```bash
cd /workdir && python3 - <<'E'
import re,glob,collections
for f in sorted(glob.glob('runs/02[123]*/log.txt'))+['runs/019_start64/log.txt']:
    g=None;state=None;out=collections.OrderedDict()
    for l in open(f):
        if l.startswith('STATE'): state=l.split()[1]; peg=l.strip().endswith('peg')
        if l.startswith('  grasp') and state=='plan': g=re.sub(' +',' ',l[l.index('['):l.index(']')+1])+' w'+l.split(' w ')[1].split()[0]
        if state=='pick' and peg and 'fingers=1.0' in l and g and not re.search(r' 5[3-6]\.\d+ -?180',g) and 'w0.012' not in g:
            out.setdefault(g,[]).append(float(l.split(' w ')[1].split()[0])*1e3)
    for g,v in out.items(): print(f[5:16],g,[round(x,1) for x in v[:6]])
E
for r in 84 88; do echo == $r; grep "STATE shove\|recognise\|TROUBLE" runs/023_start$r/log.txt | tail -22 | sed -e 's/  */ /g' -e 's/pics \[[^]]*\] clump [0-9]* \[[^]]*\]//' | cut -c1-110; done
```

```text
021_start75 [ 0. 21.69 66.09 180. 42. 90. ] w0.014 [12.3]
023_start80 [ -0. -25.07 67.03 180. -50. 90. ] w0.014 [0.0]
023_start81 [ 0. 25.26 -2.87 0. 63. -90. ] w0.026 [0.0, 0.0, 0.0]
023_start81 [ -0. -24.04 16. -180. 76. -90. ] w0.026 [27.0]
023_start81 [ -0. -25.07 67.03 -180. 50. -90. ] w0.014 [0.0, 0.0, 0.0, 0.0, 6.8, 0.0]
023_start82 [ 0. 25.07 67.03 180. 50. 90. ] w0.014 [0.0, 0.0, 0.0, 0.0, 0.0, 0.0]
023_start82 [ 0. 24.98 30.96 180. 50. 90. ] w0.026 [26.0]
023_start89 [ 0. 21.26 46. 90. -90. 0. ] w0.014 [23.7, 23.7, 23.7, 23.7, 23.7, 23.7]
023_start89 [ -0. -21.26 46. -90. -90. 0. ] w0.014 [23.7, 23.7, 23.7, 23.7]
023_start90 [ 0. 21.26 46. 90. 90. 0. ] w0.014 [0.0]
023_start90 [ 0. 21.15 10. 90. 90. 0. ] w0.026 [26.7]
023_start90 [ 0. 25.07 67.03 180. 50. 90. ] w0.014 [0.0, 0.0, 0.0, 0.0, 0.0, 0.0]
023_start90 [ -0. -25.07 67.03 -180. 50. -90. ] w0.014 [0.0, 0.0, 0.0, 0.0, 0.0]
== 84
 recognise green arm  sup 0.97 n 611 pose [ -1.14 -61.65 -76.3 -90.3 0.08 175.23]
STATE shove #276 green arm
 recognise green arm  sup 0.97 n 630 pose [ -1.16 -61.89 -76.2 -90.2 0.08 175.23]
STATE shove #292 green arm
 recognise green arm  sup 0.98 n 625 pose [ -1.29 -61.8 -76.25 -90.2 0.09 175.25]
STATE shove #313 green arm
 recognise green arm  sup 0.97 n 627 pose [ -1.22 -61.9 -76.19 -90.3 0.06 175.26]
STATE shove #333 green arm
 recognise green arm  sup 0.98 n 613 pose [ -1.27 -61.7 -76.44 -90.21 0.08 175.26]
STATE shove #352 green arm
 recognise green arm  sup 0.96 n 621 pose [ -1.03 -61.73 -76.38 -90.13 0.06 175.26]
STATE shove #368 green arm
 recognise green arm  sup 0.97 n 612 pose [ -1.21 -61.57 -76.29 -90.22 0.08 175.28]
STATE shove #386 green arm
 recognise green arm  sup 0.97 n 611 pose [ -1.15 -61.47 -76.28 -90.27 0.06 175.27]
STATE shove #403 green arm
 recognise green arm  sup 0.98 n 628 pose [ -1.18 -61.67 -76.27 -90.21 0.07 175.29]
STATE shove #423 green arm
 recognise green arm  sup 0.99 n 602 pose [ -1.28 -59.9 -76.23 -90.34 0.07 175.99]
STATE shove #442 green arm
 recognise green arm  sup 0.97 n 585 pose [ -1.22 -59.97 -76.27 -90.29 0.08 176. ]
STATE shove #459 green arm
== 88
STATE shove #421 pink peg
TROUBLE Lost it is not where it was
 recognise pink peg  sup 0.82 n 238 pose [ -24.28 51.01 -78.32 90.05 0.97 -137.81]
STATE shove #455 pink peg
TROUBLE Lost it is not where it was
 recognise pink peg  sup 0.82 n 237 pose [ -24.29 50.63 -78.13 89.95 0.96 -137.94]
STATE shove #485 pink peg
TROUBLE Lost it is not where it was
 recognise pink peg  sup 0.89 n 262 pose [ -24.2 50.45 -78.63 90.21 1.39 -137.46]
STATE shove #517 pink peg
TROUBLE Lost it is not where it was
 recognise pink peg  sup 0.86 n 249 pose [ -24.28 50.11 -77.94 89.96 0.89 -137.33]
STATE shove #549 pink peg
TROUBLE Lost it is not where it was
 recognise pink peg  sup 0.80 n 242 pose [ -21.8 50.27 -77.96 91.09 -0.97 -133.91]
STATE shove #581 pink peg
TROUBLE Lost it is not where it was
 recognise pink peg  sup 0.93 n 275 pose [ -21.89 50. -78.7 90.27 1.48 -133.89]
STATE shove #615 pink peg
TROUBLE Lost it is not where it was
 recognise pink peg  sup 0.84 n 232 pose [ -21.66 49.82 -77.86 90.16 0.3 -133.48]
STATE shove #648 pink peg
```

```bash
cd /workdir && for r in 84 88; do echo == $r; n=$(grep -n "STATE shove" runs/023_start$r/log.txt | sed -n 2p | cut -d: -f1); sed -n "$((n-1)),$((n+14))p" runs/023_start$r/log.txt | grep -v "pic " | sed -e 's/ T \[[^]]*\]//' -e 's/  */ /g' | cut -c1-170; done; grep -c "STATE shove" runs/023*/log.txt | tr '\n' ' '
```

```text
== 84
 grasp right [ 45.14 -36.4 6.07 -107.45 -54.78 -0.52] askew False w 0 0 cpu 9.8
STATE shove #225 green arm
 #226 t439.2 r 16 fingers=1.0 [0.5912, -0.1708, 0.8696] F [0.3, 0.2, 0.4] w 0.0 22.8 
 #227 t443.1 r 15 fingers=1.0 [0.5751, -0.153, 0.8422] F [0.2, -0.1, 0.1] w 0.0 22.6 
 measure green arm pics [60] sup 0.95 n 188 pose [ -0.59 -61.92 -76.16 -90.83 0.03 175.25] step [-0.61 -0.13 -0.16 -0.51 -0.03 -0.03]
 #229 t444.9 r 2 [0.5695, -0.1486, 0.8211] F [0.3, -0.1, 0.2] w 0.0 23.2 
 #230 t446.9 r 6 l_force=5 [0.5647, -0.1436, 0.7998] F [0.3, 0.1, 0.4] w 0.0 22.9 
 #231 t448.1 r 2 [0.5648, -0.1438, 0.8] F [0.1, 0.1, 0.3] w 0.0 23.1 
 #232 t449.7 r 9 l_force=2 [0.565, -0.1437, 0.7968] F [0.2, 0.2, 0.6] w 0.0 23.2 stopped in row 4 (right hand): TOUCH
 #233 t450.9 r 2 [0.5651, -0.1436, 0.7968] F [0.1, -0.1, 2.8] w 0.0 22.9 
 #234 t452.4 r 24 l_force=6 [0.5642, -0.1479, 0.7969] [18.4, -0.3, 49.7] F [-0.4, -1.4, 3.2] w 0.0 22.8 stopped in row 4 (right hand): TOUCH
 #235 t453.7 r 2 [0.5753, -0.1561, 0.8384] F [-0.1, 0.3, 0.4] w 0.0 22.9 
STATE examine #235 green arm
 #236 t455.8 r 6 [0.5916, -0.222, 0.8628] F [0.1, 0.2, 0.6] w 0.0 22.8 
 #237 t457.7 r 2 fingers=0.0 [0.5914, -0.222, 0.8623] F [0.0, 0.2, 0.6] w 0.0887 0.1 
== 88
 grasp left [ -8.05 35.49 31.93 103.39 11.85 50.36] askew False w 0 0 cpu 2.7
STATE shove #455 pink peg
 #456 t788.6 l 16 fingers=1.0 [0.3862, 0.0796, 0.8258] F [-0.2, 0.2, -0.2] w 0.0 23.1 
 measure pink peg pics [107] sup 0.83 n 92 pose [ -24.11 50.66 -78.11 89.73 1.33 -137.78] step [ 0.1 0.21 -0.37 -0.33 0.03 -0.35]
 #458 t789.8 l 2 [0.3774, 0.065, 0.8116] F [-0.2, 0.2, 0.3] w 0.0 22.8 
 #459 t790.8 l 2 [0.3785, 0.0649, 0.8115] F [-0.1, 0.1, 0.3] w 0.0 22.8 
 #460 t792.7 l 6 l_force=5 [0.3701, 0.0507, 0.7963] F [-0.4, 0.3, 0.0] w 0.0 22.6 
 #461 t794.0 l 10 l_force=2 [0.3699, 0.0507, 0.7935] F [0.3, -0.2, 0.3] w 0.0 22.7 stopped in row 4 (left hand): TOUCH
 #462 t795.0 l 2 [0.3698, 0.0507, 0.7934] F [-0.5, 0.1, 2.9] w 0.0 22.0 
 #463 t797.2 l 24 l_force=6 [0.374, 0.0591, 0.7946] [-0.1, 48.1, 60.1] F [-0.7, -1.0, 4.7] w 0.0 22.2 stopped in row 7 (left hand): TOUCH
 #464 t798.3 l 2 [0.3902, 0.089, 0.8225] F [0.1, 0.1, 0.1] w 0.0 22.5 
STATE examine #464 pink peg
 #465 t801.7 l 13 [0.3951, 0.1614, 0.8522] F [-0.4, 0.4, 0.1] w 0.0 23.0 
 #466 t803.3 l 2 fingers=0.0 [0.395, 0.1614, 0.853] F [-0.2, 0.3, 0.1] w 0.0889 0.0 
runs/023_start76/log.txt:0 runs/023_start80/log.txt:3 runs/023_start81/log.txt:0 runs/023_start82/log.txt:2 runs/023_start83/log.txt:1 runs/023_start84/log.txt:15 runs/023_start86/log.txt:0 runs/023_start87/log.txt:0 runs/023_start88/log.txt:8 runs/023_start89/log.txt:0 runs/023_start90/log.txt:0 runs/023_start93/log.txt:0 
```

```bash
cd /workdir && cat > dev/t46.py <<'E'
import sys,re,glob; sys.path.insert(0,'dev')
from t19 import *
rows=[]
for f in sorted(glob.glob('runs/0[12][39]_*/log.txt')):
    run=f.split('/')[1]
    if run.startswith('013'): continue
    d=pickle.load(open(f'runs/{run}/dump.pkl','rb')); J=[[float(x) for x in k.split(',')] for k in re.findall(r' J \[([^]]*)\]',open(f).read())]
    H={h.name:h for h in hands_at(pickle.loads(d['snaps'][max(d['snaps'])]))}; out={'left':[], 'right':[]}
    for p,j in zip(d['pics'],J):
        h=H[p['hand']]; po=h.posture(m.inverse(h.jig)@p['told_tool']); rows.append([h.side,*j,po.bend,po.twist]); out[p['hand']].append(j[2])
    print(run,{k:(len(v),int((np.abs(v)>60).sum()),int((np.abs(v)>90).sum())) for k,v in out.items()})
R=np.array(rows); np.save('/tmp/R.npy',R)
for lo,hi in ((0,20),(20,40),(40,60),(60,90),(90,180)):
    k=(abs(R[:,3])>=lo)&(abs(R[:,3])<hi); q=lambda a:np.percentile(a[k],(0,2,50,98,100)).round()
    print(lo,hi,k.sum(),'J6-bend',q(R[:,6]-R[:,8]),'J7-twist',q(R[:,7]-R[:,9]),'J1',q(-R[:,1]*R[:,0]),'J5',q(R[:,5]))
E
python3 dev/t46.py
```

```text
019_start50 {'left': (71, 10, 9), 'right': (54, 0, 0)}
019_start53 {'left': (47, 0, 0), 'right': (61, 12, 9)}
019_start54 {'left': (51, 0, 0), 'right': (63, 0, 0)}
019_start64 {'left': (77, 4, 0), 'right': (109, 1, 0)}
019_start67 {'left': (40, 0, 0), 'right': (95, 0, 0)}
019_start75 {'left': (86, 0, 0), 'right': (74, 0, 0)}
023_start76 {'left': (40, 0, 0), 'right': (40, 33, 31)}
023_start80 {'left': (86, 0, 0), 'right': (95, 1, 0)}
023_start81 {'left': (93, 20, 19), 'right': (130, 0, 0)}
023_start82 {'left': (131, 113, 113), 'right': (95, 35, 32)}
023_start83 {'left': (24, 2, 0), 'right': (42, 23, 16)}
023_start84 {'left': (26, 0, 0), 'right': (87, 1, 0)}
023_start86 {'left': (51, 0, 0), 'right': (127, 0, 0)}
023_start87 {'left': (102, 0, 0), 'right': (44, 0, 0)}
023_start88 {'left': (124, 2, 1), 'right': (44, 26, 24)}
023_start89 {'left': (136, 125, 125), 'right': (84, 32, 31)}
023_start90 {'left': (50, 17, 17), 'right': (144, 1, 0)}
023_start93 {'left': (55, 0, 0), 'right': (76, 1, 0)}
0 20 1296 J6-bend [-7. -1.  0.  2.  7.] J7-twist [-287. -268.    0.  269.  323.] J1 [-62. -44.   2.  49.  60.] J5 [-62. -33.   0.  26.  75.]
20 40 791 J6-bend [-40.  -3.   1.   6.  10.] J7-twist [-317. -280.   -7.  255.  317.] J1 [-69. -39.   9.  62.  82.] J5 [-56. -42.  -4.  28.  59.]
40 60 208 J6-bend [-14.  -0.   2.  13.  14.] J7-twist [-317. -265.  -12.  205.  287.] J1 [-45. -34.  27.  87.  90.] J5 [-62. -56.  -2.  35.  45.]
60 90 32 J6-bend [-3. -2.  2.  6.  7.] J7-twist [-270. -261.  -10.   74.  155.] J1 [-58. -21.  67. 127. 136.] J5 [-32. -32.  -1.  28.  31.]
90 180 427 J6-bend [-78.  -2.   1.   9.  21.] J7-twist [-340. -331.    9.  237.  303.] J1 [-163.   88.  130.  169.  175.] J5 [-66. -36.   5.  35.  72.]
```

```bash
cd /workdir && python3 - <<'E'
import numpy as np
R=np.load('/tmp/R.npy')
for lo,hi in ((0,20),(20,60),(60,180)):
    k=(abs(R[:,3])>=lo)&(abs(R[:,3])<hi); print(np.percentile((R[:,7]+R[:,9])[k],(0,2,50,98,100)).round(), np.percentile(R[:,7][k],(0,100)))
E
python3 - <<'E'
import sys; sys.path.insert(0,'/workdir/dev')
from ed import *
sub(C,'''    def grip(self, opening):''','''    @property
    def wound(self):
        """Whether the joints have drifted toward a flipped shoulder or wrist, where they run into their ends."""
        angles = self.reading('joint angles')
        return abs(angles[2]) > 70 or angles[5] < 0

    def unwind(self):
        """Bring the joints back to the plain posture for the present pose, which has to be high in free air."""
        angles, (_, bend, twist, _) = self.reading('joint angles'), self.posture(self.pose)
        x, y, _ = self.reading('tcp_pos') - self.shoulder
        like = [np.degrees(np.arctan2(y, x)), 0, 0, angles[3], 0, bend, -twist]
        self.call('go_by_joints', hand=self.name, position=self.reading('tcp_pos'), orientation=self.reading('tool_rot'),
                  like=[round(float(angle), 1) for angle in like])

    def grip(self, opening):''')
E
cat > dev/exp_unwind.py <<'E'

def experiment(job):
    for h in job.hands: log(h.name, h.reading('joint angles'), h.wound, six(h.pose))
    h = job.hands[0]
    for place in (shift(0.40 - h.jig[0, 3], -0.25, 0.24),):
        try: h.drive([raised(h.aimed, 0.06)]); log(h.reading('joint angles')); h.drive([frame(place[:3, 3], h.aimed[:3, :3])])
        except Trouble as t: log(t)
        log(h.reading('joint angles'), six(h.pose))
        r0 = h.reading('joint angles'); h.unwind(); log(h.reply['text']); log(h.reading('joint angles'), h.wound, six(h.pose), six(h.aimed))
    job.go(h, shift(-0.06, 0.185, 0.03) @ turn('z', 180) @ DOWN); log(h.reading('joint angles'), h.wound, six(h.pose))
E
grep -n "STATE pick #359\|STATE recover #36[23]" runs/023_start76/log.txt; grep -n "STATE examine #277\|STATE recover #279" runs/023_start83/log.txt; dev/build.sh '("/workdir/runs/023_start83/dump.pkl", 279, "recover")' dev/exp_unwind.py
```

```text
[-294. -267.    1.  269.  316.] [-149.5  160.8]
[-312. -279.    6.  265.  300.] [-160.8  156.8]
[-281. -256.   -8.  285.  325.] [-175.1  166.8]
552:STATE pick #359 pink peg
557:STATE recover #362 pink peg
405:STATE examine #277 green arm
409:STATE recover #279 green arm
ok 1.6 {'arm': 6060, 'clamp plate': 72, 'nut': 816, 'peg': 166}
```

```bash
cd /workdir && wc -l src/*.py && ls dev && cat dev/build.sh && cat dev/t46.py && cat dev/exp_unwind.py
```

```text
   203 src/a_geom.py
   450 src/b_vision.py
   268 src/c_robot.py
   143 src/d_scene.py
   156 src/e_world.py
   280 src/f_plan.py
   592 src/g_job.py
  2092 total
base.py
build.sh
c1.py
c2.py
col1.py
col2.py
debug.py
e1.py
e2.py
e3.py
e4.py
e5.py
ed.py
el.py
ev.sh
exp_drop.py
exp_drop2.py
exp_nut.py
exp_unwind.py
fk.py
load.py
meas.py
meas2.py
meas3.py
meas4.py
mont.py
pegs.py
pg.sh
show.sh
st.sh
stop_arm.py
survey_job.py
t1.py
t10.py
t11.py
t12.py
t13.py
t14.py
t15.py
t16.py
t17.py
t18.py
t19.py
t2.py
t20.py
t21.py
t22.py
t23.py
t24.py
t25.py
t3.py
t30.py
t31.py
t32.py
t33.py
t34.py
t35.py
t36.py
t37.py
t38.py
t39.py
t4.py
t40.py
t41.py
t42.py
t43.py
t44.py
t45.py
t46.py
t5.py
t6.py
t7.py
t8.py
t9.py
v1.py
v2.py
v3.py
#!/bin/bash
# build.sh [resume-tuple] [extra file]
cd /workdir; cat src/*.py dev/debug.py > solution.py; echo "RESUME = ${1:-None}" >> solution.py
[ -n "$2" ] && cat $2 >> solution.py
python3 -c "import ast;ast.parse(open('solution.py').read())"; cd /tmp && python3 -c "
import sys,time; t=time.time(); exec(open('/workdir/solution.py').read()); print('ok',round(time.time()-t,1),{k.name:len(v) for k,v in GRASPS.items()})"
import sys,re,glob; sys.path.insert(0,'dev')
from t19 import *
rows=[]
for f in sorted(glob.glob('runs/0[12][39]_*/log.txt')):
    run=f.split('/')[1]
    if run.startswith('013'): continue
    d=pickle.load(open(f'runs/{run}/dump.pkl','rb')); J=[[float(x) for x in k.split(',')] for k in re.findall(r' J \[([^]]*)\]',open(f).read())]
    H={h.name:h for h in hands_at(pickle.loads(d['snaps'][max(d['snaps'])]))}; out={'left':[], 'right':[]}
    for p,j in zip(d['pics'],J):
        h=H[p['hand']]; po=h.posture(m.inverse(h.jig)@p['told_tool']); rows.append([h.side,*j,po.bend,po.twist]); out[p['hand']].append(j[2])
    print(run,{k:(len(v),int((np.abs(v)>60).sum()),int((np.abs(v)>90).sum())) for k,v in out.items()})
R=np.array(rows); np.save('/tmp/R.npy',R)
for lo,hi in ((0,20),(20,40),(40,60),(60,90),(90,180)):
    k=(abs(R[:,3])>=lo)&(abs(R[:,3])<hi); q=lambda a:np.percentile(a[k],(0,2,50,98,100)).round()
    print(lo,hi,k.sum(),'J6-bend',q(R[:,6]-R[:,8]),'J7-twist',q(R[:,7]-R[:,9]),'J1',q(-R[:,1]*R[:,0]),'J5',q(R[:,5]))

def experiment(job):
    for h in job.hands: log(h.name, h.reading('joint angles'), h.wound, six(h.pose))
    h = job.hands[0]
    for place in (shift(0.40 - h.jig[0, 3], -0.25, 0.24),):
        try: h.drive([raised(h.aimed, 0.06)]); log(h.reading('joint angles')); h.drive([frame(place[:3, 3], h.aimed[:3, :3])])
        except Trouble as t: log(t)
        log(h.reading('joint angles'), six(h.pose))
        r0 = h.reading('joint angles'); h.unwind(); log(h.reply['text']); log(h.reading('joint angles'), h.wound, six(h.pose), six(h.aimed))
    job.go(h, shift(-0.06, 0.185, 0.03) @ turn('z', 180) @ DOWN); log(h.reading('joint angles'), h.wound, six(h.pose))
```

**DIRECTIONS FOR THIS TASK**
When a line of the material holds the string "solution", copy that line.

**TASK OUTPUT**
cd /workdir; cat src/*.py dev/debug.py > solution.py; echo "RESUME = ${1:-None}" >> solution.py
[ -n "$2" ] && cat $2 >> solution.py
python3 -c "import ast;ast.parse(open('solution.py').read())"; cd /tmp && python3 -c "
import sys,time; t=time.time(); exec(open('/workdir/solution.py').read()); print('ok',round(time.time()-t,1),{k.name:len(v) for k,v in GRASPS.items()})"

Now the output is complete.